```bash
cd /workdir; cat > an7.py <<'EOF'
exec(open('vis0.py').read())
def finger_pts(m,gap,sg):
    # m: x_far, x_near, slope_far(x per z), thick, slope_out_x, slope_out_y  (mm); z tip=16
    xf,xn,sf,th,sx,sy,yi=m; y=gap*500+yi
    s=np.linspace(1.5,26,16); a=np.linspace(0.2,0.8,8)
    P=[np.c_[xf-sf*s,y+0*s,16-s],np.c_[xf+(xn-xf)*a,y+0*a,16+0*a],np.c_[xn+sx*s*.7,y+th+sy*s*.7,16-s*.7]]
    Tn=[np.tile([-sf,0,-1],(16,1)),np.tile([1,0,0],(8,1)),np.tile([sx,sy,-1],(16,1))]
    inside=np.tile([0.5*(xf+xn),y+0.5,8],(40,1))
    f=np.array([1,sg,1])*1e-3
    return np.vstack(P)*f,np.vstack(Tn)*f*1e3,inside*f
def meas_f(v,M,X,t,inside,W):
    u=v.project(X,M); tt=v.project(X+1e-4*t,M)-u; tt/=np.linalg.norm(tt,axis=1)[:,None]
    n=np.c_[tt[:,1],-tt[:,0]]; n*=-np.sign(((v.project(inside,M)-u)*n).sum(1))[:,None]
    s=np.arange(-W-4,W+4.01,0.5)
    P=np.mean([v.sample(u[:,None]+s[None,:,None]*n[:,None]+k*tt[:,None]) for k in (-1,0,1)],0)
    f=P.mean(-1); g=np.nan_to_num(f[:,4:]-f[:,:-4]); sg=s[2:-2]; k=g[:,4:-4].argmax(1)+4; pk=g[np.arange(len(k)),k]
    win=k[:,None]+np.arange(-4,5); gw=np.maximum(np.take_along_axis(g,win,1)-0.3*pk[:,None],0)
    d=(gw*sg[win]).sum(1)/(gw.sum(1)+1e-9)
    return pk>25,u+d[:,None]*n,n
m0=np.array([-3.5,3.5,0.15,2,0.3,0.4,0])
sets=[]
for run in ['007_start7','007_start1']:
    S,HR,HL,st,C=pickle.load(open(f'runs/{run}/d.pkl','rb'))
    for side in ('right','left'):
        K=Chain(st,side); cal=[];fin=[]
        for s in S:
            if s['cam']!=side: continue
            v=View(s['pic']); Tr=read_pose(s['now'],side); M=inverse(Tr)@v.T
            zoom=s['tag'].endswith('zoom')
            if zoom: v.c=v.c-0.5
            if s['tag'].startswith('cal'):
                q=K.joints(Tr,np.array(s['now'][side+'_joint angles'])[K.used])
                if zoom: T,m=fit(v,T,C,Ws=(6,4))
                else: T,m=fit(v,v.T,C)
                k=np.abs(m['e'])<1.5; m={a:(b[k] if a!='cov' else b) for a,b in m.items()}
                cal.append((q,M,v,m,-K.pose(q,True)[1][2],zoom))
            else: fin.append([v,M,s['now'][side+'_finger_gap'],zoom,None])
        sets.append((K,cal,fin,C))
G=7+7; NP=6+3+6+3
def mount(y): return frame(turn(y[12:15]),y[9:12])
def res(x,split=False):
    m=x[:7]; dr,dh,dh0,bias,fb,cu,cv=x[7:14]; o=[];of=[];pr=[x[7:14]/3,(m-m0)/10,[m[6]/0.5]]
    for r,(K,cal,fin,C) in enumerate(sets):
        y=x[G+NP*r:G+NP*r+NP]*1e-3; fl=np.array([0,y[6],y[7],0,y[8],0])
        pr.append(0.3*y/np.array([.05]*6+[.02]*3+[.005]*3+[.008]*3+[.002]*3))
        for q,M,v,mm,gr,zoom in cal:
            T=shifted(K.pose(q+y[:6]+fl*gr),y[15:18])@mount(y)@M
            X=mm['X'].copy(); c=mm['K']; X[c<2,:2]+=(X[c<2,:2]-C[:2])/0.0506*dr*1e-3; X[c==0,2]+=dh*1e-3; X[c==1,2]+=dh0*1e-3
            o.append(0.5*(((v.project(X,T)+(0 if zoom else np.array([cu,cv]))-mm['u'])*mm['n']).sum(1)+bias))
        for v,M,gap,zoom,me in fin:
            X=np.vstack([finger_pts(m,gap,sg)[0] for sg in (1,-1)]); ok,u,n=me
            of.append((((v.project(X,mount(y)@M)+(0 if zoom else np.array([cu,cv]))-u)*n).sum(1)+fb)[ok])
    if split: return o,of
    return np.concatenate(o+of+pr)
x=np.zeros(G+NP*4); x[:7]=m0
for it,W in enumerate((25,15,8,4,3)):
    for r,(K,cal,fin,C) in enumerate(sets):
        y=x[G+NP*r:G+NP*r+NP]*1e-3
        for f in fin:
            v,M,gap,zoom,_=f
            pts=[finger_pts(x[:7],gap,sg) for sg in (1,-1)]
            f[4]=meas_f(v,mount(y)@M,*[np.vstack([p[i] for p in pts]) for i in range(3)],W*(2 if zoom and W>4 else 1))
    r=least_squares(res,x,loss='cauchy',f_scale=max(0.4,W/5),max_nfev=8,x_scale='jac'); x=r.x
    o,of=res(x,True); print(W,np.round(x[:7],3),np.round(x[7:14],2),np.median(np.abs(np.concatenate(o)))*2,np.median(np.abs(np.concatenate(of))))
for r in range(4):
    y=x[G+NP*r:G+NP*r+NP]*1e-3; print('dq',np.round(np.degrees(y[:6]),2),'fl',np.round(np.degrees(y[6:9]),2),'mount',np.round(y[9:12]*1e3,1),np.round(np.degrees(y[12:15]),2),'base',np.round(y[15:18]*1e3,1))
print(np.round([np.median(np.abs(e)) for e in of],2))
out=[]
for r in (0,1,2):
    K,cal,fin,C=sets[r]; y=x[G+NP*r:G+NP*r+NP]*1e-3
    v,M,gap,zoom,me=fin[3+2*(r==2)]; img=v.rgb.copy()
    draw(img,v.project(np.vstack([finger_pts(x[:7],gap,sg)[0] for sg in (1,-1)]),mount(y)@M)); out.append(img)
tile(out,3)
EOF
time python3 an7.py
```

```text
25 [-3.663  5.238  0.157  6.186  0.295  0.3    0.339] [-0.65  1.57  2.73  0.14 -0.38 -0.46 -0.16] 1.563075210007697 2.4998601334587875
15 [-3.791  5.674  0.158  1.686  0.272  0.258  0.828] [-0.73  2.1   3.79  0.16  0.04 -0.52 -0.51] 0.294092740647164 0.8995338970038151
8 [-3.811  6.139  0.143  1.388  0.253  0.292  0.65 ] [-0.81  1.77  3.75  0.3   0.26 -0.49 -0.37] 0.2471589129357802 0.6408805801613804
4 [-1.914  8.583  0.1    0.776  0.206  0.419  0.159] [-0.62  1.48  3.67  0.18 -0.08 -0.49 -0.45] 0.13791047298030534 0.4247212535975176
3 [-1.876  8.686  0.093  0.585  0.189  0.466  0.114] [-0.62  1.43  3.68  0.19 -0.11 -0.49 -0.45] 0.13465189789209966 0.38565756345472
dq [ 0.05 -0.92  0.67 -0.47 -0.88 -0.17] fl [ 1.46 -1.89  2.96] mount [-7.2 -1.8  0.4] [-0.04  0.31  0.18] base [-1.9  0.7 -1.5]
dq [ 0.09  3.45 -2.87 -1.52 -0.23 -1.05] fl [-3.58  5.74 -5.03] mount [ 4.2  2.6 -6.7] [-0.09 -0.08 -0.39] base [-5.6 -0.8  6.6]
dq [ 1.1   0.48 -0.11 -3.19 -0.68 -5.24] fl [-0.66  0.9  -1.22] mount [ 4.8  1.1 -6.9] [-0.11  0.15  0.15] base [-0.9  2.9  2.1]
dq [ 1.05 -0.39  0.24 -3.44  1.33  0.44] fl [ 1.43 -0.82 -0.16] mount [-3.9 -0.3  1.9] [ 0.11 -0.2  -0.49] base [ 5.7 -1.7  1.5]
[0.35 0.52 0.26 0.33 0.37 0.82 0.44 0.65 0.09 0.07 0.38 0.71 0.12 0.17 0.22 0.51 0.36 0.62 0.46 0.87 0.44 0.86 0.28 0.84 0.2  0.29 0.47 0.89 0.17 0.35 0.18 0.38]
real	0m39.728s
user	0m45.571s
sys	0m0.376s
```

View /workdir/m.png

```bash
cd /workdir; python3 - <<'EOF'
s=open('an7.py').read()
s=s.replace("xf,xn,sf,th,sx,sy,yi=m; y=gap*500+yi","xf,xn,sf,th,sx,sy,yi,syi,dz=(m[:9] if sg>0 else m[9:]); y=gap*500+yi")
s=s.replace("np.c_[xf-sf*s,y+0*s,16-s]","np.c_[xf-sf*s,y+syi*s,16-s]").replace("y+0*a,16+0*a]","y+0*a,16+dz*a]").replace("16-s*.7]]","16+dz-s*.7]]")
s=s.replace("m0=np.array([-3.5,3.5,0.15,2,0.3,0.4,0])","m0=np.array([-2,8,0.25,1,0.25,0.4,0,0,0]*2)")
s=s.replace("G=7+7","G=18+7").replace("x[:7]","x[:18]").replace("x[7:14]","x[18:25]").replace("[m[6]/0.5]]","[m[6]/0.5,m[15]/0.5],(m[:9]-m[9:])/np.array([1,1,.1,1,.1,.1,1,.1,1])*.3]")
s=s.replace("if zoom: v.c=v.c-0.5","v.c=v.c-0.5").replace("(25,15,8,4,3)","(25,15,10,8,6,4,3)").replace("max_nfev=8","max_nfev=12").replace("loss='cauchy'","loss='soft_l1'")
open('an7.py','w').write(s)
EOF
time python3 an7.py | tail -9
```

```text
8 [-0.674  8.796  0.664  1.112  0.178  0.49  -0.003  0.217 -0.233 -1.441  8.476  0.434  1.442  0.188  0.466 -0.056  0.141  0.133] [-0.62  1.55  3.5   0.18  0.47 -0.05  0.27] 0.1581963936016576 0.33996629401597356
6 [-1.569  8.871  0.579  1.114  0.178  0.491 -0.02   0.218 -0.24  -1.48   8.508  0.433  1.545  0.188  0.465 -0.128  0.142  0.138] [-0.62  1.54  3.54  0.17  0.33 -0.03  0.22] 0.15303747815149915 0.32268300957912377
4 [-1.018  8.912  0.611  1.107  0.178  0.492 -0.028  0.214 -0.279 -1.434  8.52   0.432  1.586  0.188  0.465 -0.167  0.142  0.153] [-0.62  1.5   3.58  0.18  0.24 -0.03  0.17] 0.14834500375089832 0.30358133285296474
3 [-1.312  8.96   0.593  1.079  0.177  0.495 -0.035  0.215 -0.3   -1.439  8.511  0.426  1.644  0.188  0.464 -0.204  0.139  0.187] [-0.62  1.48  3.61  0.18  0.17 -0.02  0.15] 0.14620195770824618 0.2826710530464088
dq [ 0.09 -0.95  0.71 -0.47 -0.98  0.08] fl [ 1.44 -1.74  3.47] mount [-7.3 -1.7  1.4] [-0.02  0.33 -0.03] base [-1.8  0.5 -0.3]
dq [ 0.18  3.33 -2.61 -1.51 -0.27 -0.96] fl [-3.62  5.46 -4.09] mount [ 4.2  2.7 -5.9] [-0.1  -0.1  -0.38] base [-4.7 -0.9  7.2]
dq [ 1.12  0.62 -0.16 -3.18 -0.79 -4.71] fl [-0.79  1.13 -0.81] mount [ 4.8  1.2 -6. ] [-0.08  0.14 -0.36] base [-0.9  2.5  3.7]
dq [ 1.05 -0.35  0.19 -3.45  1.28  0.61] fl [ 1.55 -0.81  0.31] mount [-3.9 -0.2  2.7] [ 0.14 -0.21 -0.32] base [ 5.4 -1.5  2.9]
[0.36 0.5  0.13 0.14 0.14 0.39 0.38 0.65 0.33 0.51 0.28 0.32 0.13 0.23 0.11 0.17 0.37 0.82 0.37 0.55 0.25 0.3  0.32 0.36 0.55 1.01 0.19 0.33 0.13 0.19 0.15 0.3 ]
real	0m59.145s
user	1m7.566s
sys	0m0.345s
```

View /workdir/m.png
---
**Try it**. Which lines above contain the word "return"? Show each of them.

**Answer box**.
    return np.vstack(P)*f,np.vstack(Tn)*f*1e3,inside*f
    return pk>25,u+d[:,None]*n,n
def mount(y): return frame(turn(y[12:15]),y[9:12])
    if split: return o,of
    return np.concatenate(o+of+pr)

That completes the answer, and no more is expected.